Cet édit autorise toutes les cités qui portent le nom de métropole à choisir leurs professeurs. On voit qu’il s’agit d’écoles municipales, mot employé une fois par Ausone. Les appointemens sont fixés ainsi qu’il suit : 24 annones seront accordées par le fisc aux rhéteurs, et 12 aux grammairiens. L’annone était la paie d’un soldat romain.

Pour Trèves, comme c’est la ville impériale, les appointemens y sont portés à un taux plus élevé, à 30 annones pour un rhéteur, 20 pour un grammairien latin, 12 pour un grammairien grec, si on peut en trouver un qui mérite d’être nommé. On semble désespérer que la culture grecque puisse atteindre à cette extrémité germanique de la Gaule.

Les appointemens accordés au rhéteur Eumène par Constance paraissent avoir été plus considérables. La lettre par laquelle l’empereur le mettait à la tête des écoles, après qu’il avait rempli dans le palais impérial des fonctions qu’on réputait sacrées, était conçue dans les termes les plus flatteurs pour la nouvelle carrière d’Eumène. « Ne pense pas, disait Constance, que par ces fonctions tu déroges à tes dignités antérieures, car une profession honorable pare toute dignité et n’en abolit aucune[2]. » Tous ces témoignages s’accordent avec celui d’Ausone pour montrer quelle place les rhéteurs et les grammairiens tenaient dans la société du ive siècle.

Ces hommes formaient une confrérie lettrée dans l’empire ; ils faisaient un commerce perpétuel de vers, de discours, de questions, de complimens, sans tenir compte des différences de religion, sans s’occuper beaucoup des malheurs et des périls de la société romaine.
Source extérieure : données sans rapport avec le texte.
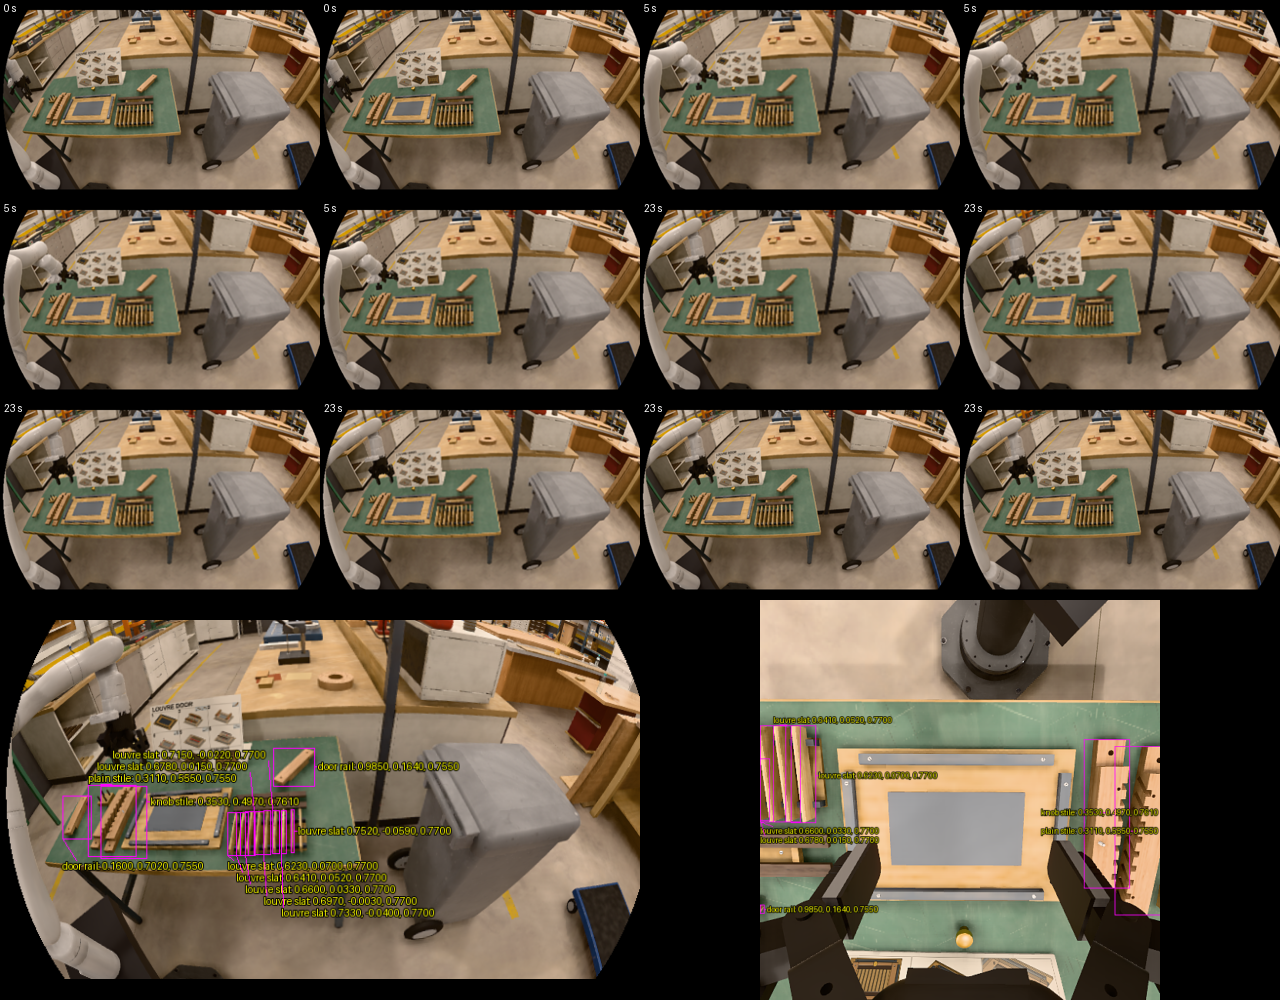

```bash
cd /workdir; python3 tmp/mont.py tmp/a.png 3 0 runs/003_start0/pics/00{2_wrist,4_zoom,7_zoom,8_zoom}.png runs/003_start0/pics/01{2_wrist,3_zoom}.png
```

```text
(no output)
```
Le chrétien Ausone entretenait une correspondance active avec Symmaque, qui fut le champion du paganisme contre saint Ambroise. Quelque chose de semblable s’est passé au xvie siècle, quand les érudits catholiques et protestans s’écrivaient sur des questions de science et de littérature au milieu des troubles de l’Europe.

Les rhéteurs et les grammairiens changeaient fréquemment de résidence. Si une ville faisait à l’un d’eux des offres avantageuses, il y

  1. Cod. Theod., xiii, iii, 2. Cité par Heeren, Geschichte der class. litt., tom. i, pag. 30.
  2. Eum. Oratio pro scholis instaurandis xv.